Per le cosche è un colpo durissimo. Sarebbe la prima volta che un esecutore materiale di una strage della mafia viene individuato.
Gli inquirenti sono sicuri della sua colpevolezza e così ora Vincenzo Scarantino, 27 anni, è formalmente incriminato per concorso nella strage di via D’Amelio in cui il 19 luglio furono assassinati nell’esplosione di oltre 70 chilogrammi di tritolo Paolo Borsellino e cinque dei sei agenti della scorta. Già da domenica nel carcere di San Cataldo, a dieci chilometri da Caltanissetta, epicentro dell’inchiesta, Scarantino s’è visto convalidare l’arresto dal gip Salvatore Bongiorno, arresto chiesto prima dalla polizia di Palermo e poi dalla direzione distrettuale antimafia di Caltanissetta.
Furiosa la madre del giovane, Giuseppa De Lisi, che a Palermo respingendo cronisti, fotografi e teleoperatori che bussavano alla sua porta nella borgata della Guadagna ha urlato: «Vincenzo è innocente».
La notizia del clamoroso sviluppo nelle indagini era circolata con insistenza già lunedì.
Gli inquirenti avevano provato a farla passare sotto silenzio perché il capo della squadra mobile di Palermo Arnaldo La Barbera aveva chiesto 24 ore di tempo per mettere le manette anche a un complice di Scarantino, quello che forse azionò il congegno da una distanza di circa 300 metri, provocando la strage. Ma quest’ulteriore passo in avanti non c’è stato e allora il procuratore della Repubblica Giovanni Tinebra ieri mattina in un’affollata conferenza stampa ha comunicato che «è stato con- seguito un risultato importante quale l’arresto di uno degli esecutori materiali della strage di via D’Amelio». «Ci siamo riusciti – ha aggiunto – con un lavoro meticoloso e di gruppo, con la partecipazione di magistrati, tecnici e investigatori che hanno lavorato in sintonia».
Il procuratore subito dopo ha confermato che Scarantino potrebbe essere interrogato oggi e ha ammesso che al giovane si è risaliti grazie a dichiarazioni verbalizzate. Di chi? A questa domanda Tinebra non ha volutamente risposto, appellandosi al segreto istruttorio.

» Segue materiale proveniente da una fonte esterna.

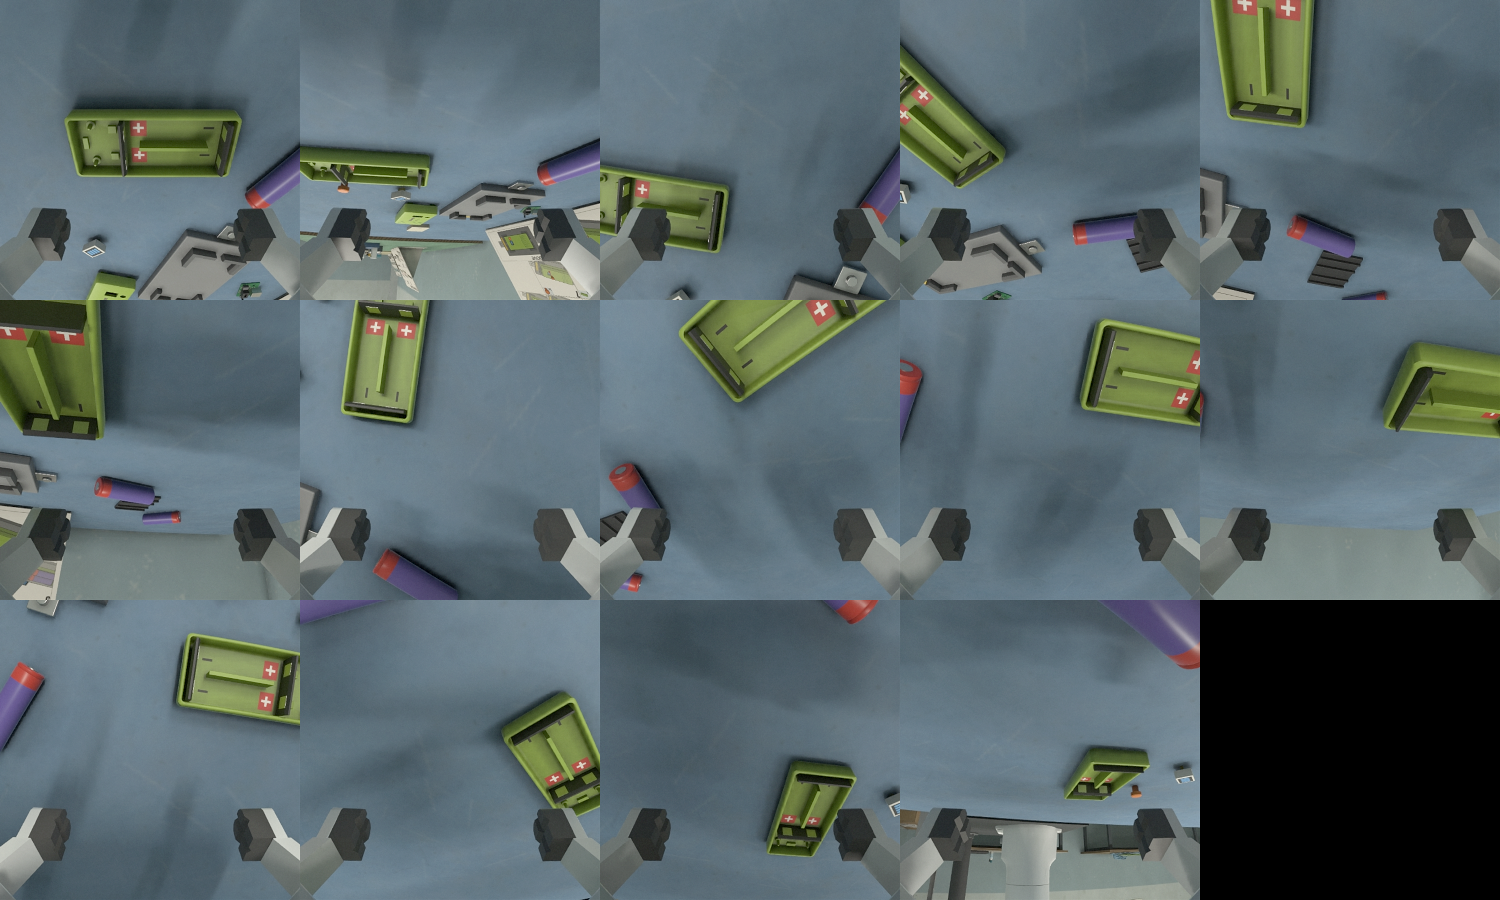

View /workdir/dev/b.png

A tutti comunque, è apparso chiaro che il nome di Scarantino è stato fatto da uno, due o tutti e tre i giovani arrestati il mese scorso per il furto della Fiat 126 poi riempita di plastico e fatta saltare in via D’Amelio. L’utilitaria l’avrebbero fornita a Scarantino proprio loro tre: Luciano e Roberto Valenti, di 28 e 20 anni, malgrado quasi coetanei, zio e nipote, e Salvatore Candura, di 31. Denunciati da una vetrinista di 26 anni, Cinzia, che il 29 luglio li accusò di averla drogata e seviziata, i due Valenti e Candura sono finiti nei guai anche per il furto della 126 di Pietrina Valenti, cugina di Roberto e Luciano.
La vettura, il 18 luglio, era in un’officina per un guasto. Era sabato, il meccanico aveva chiuso nel primo pomeriggio. Il furto fu roba da ragazzi. Il dottor La Barbera entrò in fibrillazione quando, attraverso il numero di telaio della 126, i suoi collaboratori scoprirono che la vettura era stata rubata il giorno prima della strage. Dunque un furto su commissione.

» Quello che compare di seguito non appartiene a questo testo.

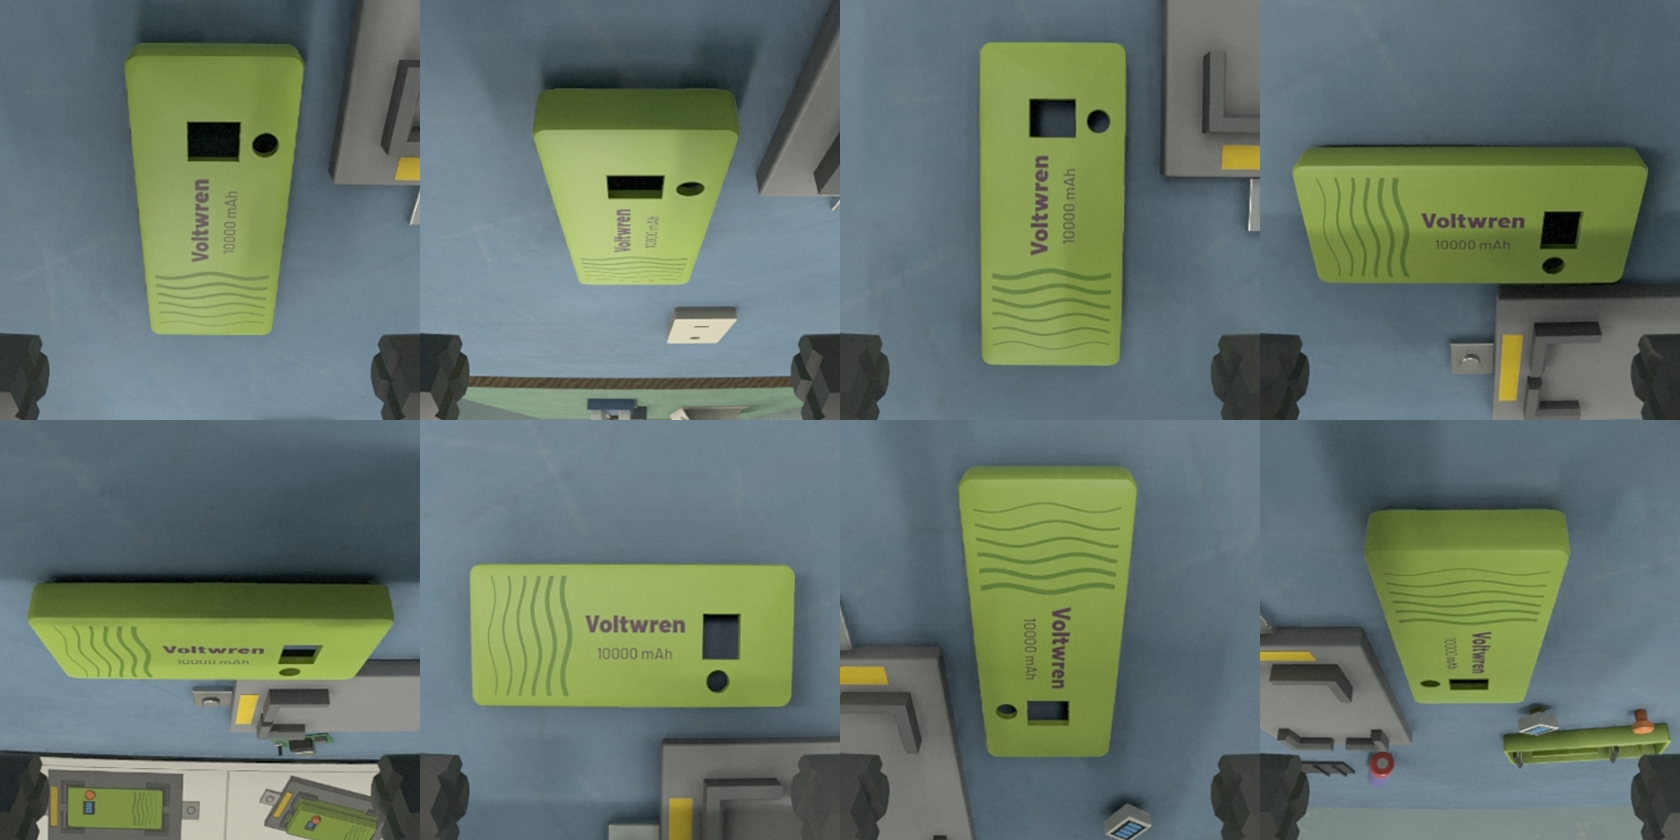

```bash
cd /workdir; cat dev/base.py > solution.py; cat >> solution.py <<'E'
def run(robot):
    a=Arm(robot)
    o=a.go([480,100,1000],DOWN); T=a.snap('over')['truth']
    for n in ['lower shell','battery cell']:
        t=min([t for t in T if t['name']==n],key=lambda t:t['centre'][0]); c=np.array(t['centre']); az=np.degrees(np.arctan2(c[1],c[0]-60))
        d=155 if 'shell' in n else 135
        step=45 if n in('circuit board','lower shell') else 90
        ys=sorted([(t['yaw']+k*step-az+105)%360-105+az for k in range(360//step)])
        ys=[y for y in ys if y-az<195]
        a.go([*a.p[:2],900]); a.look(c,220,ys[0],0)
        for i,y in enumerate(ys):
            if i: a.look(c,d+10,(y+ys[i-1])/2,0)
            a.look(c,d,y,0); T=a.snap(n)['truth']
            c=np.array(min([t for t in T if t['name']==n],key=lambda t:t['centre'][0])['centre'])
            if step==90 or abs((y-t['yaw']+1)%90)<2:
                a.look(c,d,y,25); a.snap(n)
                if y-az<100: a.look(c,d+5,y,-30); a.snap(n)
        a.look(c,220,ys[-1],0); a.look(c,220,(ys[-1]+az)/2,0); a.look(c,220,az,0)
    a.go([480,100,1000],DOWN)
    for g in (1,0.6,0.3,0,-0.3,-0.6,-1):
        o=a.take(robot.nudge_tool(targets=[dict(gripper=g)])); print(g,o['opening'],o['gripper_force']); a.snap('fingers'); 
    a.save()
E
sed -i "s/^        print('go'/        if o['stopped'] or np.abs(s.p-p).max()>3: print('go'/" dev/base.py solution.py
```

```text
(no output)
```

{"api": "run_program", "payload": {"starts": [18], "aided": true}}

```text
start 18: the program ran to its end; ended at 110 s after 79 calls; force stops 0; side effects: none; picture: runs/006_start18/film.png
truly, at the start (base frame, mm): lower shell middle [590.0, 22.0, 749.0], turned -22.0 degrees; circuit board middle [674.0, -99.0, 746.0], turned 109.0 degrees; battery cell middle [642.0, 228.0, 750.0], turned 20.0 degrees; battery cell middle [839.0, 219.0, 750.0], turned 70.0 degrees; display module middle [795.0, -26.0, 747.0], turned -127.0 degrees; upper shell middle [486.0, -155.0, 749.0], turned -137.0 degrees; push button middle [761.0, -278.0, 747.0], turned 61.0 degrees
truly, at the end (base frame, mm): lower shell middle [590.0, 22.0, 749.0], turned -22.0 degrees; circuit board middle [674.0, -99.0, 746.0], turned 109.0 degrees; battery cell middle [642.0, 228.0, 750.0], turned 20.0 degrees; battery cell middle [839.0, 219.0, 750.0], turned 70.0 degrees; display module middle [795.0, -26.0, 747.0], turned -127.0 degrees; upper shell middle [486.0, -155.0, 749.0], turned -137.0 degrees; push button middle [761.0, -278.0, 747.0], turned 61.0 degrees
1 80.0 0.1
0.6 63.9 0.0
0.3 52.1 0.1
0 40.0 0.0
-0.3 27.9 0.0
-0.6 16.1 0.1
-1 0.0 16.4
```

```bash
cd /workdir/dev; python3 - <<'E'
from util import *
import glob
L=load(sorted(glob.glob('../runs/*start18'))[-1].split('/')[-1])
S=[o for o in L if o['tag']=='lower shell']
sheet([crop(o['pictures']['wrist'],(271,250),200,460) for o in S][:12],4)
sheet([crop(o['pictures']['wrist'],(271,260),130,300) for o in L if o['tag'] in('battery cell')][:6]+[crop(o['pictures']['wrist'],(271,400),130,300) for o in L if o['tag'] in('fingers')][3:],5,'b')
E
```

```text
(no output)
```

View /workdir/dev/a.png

I tre sarebbero stati in buona fede, convinti di aver fornito un motore in buone condizioni in cambio di uno «fuso» di un amico, secondo quanto detto loro dal «ricettatore» che sarebbe appunto Vincenzo Scarantino il cui nome sarebbe stato infine fatto durante un confronto tesissimo fra i tre arrestati per violenza carnale e furto, tre balordi di borgata.
Gli investigatori sono convinti che, mentre i due Valenti e Candura ignoravano cosa sarebbe servita la 126, Scarantino ne era a conoscenza.

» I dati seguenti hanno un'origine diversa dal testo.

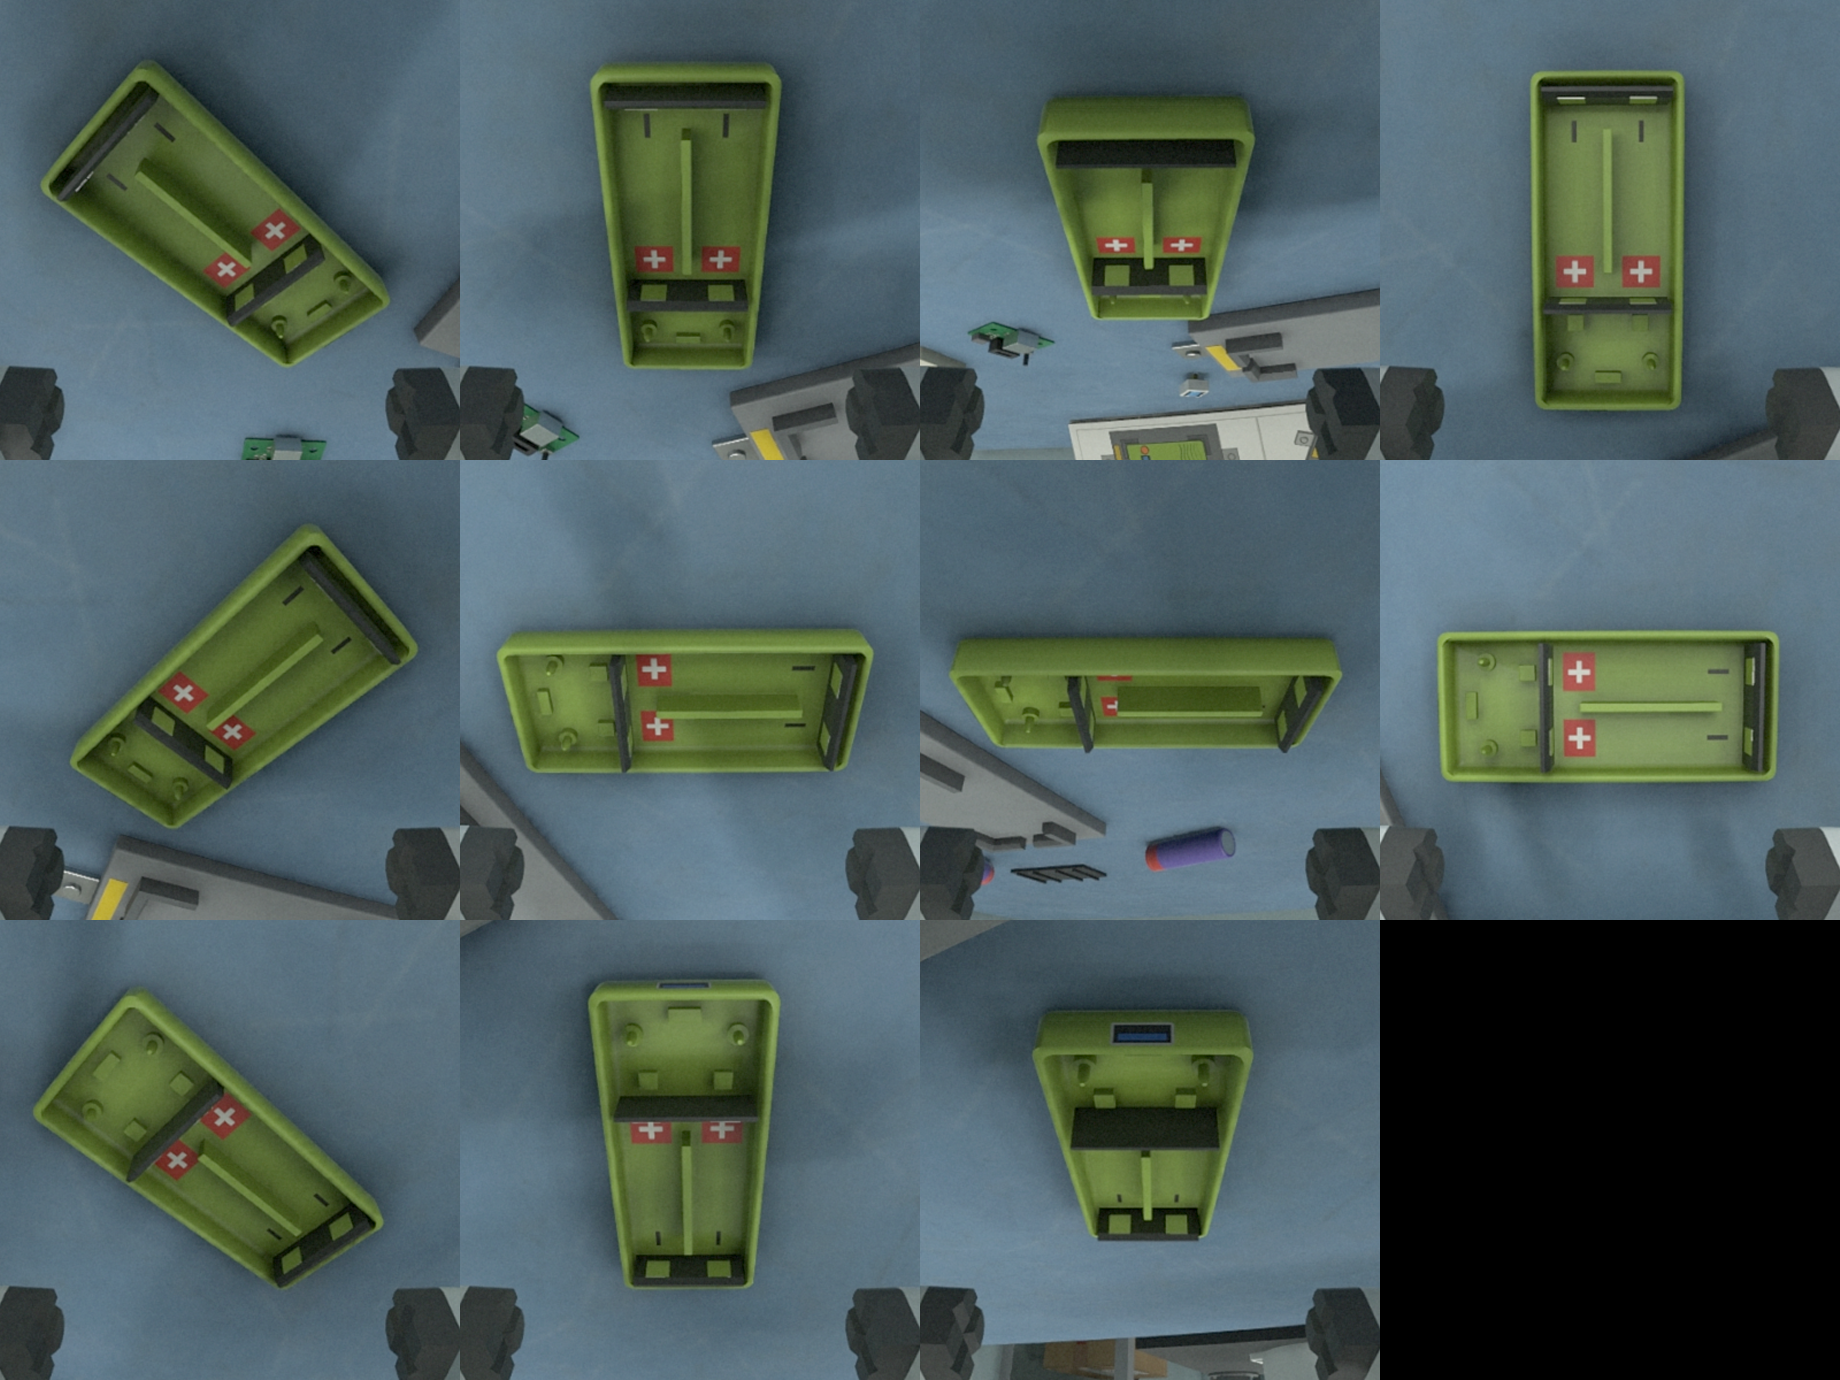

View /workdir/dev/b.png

Vi sarebbero poi alcune compromettenti intercettazioni telefoniche e altre prove, le stesse alle quali il procuratore Tinebra si è richiamato nell’incontro, ieri, a Palazzo di Giustizia: (Abbiamo le prove obiettive e soggettive che Scarantino è in galera per giusta causa, per concorso in strage».
Tinebra si è anche richiamato alla possibilità che mandanti ed esecutori materiali siano gli stessi della strage del 23 maggio in cui, nei pressi dello svincolo di Capaci, sull’autostrada Trapani-Palermo, morirono dilaniati, in un’altra esplosione comandata a distanza, Giovanni Falcone, la moglie e tre agenti della scorta. «Stessa regia, unico disegno.
I punti di contatto sono tali e tanti ha osservato il procuratore – che, pur senza ancora poterlo provare processualmente, è possibile darlo come un elemento quasi acquisito». E a chi gli ha domandato se non ritenga improbabile che in un’azione così impegnativa difficilmente la mafia sarebbe ricorsa a un (poveraccio» come Scarantino, il magistrato ha replicato: «Se si guarda ai fatti più gravi degli ultimi anni, fino a un certo livello c’è il coinvolgimento di determinati elementi, ma per alcune incombenze si è fatto ricorso alla manovalanza».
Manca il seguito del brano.